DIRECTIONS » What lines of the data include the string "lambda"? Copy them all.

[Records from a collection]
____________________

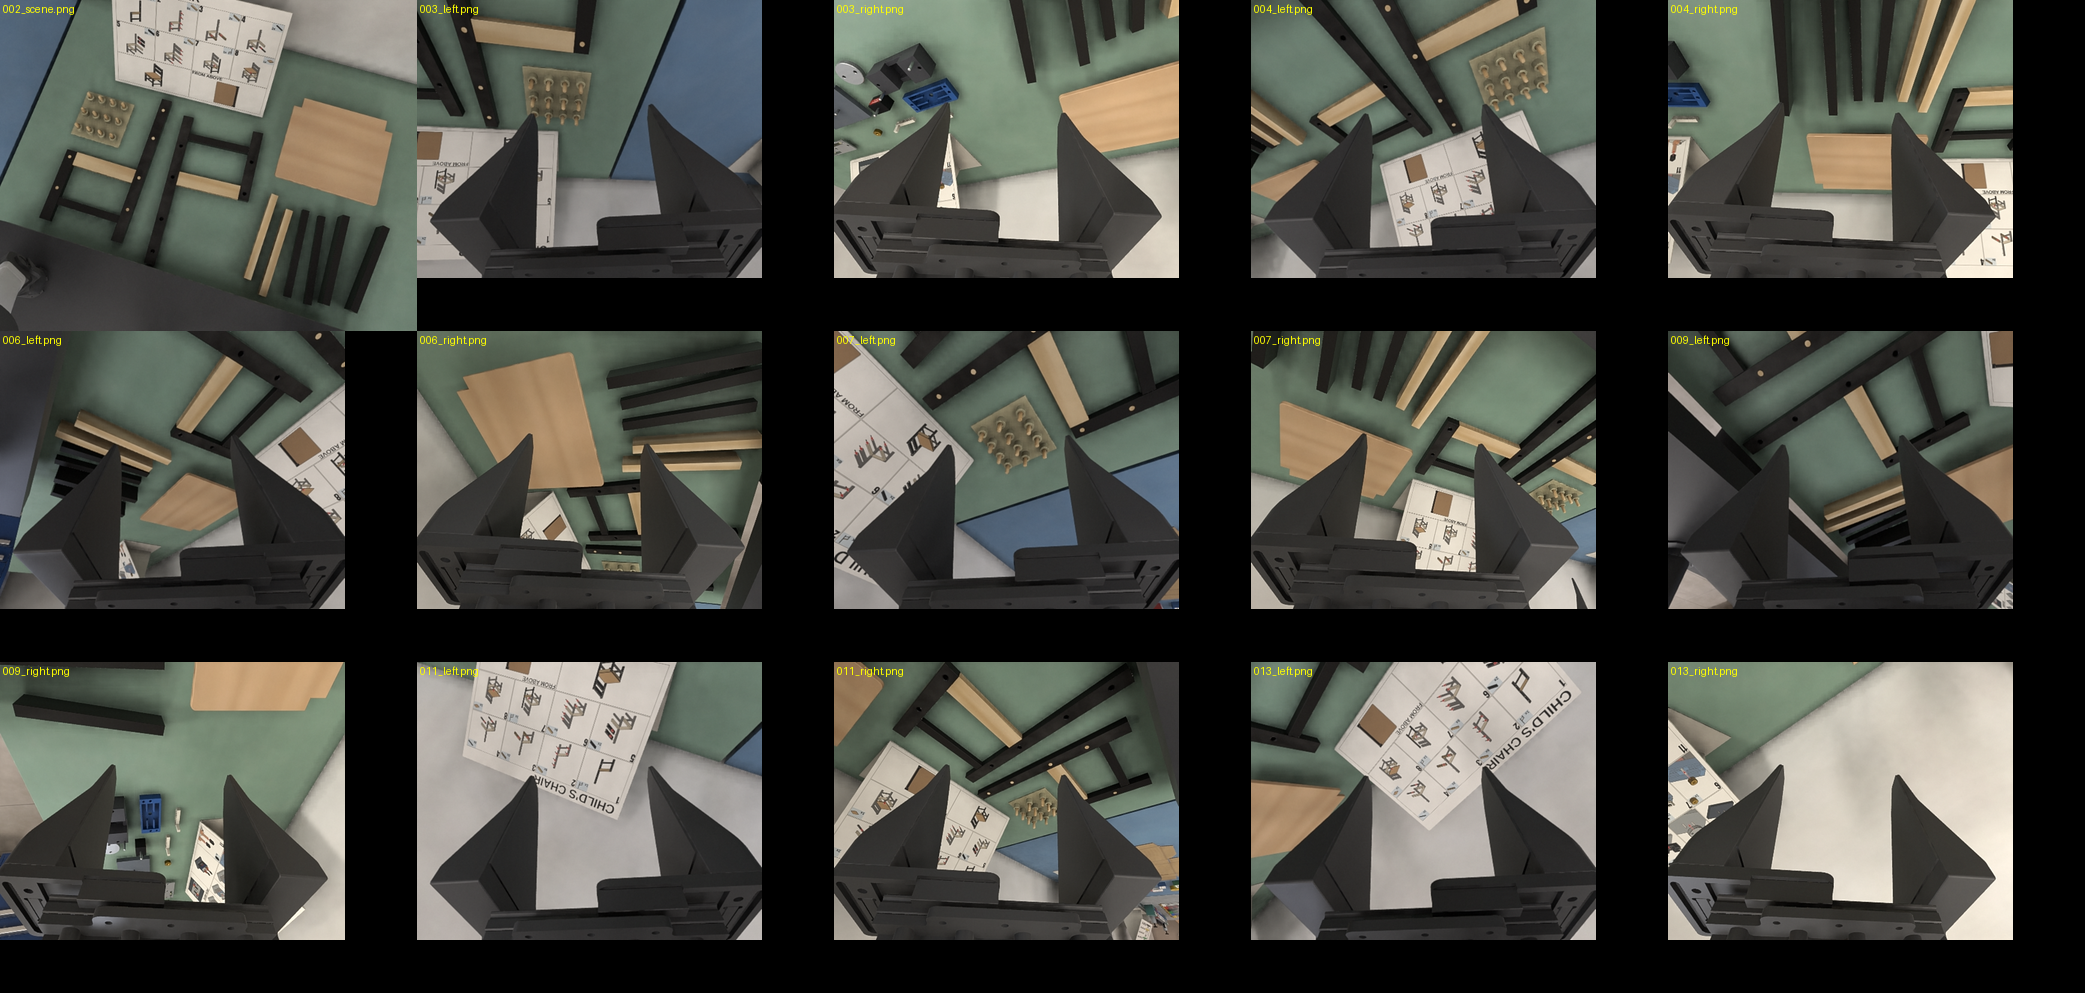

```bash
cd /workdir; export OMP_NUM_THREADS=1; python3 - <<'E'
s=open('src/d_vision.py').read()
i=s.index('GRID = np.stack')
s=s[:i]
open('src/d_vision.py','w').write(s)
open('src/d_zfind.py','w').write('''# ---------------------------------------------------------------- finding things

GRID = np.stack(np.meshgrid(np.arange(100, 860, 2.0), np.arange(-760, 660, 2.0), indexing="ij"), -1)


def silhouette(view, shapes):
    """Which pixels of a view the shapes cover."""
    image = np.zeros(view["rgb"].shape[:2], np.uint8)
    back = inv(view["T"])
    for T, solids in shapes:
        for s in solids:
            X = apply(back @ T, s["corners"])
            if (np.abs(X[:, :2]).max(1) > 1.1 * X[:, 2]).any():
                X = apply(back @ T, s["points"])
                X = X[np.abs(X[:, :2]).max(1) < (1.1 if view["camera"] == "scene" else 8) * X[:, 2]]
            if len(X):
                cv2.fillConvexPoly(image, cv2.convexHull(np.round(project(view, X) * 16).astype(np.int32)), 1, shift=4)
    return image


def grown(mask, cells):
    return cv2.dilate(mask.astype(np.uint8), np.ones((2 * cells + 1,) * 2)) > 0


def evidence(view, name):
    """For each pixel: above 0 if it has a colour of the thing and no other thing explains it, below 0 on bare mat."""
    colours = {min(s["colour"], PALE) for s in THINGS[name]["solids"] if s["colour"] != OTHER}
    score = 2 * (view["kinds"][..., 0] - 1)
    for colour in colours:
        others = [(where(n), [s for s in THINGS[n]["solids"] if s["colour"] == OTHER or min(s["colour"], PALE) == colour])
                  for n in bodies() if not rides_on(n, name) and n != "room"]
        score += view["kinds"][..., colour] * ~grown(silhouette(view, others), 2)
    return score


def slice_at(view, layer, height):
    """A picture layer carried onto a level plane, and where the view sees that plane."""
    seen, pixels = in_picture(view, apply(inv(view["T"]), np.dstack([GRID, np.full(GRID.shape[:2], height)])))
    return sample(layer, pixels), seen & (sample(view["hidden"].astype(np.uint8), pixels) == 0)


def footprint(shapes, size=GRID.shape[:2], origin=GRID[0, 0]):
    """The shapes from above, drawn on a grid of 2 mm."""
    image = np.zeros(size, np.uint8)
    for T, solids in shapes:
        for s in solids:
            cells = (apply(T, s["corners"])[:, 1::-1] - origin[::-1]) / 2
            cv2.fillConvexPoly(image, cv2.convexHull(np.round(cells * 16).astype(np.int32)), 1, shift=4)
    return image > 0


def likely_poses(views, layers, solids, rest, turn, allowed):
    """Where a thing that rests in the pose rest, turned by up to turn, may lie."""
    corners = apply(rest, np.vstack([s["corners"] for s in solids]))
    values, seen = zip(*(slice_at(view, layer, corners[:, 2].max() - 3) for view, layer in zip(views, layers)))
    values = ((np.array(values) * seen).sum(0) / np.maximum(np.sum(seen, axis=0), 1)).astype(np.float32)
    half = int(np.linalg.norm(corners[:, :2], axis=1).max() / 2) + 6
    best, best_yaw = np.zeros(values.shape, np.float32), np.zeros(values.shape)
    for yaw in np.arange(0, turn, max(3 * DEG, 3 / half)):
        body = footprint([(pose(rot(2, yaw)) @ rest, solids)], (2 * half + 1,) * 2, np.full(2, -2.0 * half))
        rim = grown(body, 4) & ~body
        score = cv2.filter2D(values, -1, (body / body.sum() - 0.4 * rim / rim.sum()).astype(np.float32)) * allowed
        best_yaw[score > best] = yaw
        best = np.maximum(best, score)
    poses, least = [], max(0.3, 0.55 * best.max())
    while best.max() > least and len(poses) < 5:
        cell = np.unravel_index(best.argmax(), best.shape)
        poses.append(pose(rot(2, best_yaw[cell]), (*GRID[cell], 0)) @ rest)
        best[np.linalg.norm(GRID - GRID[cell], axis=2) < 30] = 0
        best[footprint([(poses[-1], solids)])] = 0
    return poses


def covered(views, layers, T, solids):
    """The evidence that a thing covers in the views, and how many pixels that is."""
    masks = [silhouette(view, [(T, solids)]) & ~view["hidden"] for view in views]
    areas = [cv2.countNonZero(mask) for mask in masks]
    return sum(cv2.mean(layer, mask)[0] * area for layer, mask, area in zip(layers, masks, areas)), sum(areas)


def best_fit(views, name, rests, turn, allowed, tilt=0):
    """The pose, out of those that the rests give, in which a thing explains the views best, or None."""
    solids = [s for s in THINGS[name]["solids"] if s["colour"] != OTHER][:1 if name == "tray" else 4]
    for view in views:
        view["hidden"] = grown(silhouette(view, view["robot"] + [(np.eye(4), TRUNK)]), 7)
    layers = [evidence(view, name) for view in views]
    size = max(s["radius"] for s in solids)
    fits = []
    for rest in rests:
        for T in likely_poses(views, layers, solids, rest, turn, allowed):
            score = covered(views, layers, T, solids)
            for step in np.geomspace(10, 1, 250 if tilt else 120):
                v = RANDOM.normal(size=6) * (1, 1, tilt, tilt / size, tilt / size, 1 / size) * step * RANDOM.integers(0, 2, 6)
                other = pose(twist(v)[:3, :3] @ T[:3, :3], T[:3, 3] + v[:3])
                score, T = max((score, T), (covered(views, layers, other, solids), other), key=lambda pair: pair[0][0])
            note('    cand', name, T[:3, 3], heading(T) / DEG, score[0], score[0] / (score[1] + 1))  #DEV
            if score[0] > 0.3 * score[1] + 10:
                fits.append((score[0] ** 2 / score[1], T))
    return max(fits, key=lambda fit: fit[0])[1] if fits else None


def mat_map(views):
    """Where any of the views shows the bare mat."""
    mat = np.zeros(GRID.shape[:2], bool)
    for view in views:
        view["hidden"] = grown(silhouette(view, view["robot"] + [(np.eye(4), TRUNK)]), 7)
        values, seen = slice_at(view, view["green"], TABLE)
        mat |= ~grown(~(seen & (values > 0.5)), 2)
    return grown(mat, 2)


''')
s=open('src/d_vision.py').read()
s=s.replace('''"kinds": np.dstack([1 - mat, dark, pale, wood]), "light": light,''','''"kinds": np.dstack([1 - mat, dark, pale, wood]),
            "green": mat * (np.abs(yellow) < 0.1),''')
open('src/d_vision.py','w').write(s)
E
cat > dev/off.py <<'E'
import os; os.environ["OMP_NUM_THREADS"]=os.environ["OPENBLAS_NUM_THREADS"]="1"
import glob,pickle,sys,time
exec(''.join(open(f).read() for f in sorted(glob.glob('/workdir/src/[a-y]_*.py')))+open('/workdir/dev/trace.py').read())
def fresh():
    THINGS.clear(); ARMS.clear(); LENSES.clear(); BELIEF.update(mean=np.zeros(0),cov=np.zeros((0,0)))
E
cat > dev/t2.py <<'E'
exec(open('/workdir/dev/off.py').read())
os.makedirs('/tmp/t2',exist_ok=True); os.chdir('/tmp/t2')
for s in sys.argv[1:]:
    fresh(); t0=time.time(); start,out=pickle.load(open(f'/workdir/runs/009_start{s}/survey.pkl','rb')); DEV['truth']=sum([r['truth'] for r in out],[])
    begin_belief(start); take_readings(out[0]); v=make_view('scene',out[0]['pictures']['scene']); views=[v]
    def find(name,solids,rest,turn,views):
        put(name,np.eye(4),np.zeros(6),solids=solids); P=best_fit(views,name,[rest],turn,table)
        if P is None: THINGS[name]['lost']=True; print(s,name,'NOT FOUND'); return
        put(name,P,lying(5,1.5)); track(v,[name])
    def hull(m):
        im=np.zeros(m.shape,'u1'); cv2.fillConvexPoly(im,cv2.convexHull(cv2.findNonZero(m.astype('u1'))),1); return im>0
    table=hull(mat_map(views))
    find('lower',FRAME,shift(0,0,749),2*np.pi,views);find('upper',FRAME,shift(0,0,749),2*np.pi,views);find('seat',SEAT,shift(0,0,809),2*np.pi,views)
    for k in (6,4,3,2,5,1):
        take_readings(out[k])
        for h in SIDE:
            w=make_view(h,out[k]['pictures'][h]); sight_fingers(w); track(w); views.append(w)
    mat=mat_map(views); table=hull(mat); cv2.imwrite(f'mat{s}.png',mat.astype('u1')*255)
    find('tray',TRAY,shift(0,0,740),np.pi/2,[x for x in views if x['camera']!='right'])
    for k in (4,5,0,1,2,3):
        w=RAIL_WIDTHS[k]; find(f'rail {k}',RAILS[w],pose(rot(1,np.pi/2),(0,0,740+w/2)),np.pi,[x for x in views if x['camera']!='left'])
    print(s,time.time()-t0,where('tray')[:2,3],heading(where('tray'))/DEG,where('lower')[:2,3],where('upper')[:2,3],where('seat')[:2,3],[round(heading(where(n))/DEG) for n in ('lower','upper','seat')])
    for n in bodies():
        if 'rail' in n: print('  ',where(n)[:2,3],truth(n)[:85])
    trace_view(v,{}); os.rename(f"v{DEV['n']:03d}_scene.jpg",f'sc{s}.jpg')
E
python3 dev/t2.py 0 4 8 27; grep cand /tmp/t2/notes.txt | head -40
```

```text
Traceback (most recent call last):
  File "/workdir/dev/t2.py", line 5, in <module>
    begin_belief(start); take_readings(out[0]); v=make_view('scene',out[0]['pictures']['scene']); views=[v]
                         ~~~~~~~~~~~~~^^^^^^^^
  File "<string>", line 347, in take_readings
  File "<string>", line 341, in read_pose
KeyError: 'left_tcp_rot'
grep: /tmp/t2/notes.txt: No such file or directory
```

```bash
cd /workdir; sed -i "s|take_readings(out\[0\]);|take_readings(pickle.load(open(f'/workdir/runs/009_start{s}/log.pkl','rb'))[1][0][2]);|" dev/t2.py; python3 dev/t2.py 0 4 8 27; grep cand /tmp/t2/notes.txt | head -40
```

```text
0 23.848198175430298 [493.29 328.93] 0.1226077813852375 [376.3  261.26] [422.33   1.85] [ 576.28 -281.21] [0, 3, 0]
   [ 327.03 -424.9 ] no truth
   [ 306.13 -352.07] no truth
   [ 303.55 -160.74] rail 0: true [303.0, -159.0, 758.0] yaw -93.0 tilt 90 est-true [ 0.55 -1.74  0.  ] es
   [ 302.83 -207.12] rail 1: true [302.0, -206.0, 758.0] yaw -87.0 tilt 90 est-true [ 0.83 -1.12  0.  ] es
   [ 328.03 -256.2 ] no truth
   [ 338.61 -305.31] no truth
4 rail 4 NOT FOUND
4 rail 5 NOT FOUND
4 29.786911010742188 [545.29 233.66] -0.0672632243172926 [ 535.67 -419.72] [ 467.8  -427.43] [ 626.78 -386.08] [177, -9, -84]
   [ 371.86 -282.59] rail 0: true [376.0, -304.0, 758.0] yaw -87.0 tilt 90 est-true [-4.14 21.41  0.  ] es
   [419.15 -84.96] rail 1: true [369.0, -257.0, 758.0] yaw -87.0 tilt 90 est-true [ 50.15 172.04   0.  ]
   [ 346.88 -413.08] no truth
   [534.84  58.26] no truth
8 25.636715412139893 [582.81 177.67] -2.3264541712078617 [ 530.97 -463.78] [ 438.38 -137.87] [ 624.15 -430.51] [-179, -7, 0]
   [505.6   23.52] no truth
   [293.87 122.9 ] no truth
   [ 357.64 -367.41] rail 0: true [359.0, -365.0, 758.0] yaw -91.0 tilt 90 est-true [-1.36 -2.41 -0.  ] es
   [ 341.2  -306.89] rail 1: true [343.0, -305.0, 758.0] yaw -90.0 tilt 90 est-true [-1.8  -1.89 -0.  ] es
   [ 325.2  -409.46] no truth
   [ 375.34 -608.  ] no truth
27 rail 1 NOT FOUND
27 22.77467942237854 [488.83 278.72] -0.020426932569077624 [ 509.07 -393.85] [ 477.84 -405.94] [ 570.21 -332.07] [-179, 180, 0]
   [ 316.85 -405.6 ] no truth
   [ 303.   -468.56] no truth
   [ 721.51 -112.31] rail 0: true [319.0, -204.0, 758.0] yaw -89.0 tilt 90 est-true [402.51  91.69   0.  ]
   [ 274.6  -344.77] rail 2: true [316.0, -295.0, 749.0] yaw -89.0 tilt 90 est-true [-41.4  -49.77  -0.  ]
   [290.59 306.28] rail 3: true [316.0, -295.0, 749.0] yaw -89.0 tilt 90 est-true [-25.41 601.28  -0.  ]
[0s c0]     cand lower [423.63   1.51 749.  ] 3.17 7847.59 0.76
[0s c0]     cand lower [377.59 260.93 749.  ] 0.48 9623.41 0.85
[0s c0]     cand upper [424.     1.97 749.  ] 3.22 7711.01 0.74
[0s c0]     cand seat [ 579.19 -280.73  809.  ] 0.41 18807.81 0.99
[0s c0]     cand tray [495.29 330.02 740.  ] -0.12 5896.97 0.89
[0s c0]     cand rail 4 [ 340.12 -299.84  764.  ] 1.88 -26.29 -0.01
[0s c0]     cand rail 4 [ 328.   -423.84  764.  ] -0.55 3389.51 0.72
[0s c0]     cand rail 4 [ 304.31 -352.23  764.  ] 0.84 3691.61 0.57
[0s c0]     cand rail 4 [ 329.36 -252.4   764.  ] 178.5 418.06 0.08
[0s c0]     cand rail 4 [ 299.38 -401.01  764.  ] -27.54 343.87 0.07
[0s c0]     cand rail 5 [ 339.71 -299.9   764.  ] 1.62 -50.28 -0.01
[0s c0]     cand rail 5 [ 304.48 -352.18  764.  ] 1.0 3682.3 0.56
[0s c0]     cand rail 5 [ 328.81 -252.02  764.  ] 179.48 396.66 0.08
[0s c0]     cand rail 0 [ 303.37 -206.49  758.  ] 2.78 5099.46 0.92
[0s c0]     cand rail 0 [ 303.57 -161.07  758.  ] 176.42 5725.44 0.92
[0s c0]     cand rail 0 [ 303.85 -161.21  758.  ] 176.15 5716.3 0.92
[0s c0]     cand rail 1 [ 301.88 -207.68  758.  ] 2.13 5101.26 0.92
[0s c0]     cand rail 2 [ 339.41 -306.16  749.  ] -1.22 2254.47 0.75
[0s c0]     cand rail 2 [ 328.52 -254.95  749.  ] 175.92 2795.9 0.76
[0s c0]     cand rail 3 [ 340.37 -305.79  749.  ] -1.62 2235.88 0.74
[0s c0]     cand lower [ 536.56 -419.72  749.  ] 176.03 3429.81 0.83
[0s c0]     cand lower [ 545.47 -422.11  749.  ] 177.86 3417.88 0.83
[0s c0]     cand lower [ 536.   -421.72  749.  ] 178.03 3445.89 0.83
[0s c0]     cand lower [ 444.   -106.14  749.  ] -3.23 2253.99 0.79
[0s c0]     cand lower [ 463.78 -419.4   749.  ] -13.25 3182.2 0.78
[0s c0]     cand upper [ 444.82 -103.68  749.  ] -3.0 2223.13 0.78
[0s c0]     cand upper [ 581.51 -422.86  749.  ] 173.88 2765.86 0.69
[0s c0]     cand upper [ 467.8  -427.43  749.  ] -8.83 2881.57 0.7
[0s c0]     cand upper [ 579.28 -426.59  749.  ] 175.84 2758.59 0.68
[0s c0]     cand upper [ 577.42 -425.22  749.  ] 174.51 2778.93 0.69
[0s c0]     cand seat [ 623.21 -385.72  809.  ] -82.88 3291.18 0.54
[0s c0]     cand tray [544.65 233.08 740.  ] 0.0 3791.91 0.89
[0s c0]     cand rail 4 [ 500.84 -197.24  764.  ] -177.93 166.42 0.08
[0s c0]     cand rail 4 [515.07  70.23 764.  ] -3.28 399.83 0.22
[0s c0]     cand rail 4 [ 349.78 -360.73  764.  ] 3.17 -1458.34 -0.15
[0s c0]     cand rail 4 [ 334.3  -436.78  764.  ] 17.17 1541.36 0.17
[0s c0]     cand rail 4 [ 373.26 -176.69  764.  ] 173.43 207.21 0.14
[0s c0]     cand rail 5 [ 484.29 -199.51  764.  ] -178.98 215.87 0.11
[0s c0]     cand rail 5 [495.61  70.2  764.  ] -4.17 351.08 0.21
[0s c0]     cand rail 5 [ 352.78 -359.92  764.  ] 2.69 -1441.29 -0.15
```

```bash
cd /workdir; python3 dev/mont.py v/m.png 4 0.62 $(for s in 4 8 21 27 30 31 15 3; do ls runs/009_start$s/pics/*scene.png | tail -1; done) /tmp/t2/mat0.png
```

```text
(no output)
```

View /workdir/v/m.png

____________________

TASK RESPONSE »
                score, T = max((score, T), (covered(views, layers, other, solids), other), key=lambda pair: pair[0][0])
    return max(fits, key=lambda fit: fit[0])[1] if fits else None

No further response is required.